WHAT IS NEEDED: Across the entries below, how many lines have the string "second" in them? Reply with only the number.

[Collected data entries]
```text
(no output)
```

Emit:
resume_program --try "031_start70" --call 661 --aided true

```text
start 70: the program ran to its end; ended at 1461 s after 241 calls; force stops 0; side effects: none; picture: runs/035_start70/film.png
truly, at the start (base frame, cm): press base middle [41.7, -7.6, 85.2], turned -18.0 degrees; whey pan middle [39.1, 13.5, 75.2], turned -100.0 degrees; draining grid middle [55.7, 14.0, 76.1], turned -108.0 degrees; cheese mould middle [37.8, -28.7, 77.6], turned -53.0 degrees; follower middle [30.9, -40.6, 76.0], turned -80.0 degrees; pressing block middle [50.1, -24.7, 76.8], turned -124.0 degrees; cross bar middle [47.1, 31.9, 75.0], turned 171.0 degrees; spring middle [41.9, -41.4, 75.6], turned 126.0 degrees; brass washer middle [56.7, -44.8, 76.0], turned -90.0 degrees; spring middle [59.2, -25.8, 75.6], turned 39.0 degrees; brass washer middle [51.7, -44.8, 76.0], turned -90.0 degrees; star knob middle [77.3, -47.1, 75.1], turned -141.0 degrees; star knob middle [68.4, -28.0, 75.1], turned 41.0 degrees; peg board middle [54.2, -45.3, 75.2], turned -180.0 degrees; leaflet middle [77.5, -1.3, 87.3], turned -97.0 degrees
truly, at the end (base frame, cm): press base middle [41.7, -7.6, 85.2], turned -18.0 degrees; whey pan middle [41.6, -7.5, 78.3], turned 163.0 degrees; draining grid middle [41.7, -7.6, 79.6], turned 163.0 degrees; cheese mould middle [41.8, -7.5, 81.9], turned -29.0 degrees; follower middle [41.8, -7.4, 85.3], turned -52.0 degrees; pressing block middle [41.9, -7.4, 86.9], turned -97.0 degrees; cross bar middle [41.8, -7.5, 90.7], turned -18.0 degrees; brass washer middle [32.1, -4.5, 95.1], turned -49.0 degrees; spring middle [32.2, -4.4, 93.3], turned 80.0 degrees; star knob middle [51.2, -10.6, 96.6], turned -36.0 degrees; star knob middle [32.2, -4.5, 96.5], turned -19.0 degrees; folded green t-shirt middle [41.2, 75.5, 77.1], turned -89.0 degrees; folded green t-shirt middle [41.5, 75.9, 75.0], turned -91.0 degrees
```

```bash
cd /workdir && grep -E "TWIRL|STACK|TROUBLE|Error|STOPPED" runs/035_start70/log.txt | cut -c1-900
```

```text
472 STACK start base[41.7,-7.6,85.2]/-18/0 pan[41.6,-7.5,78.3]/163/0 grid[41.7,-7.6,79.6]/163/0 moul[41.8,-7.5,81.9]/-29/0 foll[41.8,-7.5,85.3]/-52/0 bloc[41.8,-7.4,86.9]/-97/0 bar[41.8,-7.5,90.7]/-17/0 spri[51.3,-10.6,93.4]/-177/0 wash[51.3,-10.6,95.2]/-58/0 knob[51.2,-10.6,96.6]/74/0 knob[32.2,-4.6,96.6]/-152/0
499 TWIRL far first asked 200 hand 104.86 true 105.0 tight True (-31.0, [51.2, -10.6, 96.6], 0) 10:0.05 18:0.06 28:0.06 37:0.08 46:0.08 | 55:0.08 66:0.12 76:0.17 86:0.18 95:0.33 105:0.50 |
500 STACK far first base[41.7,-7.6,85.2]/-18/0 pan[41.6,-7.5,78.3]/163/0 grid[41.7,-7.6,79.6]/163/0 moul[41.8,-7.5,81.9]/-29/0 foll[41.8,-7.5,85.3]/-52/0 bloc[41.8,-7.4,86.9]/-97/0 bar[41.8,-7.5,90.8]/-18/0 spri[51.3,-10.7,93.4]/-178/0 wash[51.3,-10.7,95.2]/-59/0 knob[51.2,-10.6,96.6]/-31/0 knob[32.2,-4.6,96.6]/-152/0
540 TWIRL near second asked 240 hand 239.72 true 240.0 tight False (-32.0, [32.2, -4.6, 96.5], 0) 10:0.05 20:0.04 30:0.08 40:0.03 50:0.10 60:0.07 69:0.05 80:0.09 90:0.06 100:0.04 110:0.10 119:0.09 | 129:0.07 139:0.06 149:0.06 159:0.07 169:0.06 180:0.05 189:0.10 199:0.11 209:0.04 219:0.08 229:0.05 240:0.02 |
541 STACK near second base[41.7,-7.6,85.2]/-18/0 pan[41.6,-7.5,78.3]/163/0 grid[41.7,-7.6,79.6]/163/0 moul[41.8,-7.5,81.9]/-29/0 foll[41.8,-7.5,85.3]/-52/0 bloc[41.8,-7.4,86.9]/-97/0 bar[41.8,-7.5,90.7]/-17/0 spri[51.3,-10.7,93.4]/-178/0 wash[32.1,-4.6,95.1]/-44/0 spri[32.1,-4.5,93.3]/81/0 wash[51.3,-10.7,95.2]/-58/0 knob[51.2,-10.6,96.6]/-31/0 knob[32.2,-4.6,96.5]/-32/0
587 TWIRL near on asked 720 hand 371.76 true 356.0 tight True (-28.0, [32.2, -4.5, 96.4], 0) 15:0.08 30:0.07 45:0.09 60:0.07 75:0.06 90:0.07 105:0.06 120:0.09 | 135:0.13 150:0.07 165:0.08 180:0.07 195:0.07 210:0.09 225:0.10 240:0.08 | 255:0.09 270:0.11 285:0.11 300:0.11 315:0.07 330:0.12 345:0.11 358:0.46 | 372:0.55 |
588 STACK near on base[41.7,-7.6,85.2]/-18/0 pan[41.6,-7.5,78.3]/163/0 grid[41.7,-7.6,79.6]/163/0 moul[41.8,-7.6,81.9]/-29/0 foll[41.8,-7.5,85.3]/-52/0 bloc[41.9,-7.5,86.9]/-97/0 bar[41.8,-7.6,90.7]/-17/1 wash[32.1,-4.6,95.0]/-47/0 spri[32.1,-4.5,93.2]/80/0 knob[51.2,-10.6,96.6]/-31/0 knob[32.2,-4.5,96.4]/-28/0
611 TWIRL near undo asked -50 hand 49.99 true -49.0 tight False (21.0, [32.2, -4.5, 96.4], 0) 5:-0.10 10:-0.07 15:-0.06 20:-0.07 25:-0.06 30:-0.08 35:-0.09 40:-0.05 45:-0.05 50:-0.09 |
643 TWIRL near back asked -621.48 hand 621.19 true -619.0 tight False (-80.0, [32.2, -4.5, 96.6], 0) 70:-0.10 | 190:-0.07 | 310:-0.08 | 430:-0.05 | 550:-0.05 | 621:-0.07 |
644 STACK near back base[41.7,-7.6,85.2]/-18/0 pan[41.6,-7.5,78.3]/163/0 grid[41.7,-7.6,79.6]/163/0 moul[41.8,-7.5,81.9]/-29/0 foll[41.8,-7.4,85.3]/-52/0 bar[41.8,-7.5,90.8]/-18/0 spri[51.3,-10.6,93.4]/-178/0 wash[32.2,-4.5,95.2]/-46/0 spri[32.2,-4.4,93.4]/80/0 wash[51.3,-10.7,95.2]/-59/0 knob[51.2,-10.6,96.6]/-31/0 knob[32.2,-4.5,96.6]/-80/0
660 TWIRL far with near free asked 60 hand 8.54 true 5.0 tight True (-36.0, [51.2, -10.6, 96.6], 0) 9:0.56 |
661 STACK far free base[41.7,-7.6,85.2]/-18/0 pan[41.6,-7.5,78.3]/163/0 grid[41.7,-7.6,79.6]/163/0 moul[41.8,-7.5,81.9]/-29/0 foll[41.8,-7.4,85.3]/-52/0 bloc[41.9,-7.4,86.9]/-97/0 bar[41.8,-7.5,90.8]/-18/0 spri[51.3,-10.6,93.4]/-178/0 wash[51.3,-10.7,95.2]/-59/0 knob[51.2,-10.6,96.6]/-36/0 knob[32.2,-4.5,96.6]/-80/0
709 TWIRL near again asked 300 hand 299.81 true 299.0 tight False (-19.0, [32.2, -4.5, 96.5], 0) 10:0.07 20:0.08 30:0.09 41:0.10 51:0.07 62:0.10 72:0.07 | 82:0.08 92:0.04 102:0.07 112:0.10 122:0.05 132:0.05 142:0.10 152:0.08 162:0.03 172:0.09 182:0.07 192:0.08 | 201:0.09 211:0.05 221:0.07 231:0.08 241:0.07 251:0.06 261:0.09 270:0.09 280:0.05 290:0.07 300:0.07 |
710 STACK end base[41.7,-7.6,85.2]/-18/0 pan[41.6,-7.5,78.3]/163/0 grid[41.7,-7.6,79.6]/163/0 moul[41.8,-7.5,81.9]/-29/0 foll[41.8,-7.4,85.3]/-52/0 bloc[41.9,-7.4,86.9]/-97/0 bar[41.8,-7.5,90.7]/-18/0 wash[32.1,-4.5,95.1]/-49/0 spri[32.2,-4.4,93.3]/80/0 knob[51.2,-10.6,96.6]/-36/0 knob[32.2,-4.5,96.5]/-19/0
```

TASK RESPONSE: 2